Notre étude démontre qu’un mécanisme génétique intrinsèque régit l’assemblage et l’expression de TCRß monogène. Nous montrons que les RSS Vß de mauvaise qualité coopèrent pour limiter l’assemblage et l’expression de deux gènes TCRß distincts d’un allèle. Nous avons précédemment montré que des RSS Vß de mauvaise qualité restreignent stochastiquement la fréquence de recombinaison Vß avant l’inhibition de la rétroaction pour diminuer l’assemblage biallélique et l’expression des gènes TCRß (8). Nous concluons maintenant que les RSSV Vß de faible qualité réduisent également l’incidence de la recombinaison de V31 et d’un Vß en amont sur le même allèle. Ces réarrangements pourraient impliquer soit 1) un réarrangement délétionnel V2 vers le groupe Dß1–Jß1–Cß1 et un réarrangement inversionel V31 vers le groupe Dß2–Jß2–Cß2, soit 2) un réarrangement inversionel V31 vers le groupe Dß1–Jß1–Cß1, qui inverse une partie du locus qui contient le groupe Dß2–Jß2–Cß2, puis un réarrangement inversionel V2 vers le groupe Dß1–Jß1–Cß1, qui inverse une partie du locus qui contient le groupe Dß2-Jß2-Cß2, puis un réarrangement inversionel V2 vers le groupe Cluster Dß2-Jß2-Cß2 (7) (Fig. 2D).

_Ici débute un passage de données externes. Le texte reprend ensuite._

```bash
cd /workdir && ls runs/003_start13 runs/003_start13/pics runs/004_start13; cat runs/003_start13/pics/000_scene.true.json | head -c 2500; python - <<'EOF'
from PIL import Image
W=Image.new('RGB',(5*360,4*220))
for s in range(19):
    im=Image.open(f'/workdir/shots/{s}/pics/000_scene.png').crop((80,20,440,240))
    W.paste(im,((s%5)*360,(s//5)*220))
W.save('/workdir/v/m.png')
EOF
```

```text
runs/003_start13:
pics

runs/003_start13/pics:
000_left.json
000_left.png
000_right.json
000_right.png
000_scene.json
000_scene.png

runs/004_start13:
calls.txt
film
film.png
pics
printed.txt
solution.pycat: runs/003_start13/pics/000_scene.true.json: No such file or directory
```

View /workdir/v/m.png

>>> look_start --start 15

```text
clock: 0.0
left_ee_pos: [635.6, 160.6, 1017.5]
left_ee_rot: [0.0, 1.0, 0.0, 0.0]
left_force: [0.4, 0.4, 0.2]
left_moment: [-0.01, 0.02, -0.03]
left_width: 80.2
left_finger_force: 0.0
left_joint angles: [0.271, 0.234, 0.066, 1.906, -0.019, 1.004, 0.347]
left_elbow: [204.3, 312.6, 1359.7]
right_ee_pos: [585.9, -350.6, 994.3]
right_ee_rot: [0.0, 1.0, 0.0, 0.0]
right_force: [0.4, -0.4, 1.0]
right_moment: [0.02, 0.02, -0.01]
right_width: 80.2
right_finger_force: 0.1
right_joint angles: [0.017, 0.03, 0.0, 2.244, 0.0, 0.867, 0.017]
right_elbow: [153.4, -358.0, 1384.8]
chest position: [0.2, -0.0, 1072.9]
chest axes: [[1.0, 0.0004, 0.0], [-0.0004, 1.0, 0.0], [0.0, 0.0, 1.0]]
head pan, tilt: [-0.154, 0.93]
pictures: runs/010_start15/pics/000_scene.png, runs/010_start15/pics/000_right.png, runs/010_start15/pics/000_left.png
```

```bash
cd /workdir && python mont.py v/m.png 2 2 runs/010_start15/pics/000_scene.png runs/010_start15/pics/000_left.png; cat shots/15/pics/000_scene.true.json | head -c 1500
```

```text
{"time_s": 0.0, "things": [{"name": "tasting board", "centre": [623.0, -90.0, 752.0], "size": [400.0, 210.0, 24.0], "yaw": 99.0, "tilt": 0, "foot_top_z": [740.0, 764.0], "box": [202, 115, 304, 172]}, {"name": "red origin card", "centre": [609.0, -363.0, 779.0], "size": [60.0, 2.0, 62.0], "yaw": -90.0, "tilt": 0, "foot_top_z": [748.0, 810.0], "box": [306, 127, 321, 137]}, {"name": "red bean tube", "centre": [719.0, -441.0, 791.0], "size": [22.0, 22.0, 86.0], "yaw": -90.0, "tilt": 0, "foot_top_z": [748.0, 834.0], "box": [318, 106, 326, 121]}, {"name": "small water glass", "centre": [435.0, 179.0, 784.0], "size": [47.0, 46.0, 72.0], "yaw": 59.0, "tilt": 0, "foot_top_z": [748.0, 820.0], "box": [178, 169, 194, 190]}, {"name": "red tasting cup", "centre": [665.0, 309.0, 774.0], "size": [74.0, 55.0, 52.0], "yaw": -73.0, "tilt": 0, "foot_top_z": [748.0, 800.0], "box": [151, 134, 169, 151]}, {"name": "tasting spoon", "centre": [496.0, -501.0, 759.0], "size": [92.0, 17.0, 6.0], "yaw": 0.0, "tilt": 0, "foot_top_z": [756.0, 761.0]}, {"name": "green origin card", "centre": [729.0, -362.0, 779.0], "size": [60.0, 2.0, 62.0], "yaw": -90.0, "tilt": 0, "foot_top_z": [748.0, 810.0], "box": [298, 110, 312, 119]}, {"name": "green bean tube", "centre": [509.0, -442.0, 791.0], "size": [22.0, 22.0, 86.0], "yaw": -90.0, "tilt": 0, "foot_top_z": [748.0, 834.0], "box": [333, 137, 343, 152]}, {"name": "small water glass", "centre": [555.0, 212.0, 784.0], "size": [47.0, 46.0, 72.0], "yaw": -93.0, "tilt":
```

Pour obtenir l’assemblage et l’expression de TCRß monogéniques, ce mécanisme génétique basé sur le RSS pourrait fonctionner avec des processus épigénétiques impliqués dans l’application de la recombinaison Vß monoallélique. Par exemple, il a été proposé que les interactions dynamiques des segments Vß avec la lame nucléaire abaissent l’efficacité de recombinaison Vß en réprimant l’accessibilité de la chromatine Vß et le bouclage chromosomique entre les amas Dß–Jß et les segments Vß en amont (14, 15). Dans ce contexte, des RSSV Vß de mauvaise qualité pourraient réduire la probabilité que deux réarrangements Vß se produisent sur un allèle lorsque V31 et un segment Vß amont sont tous deux accessibles et que le Vß amont est bouclé à proximité des segments Dß-Jß. Ainsi, les propriétés des RSSs peuvent sous-tendre l’assemblage et l’expression monogéniques des protéines TCRRY, TCRδ et Igλ chez les mammifères et des protéines Ig chez les poissons cartilagineux. De plus, V RSSs peut également contribuer à l’exclusion isotypique Igk et Igλ dans les cellules B.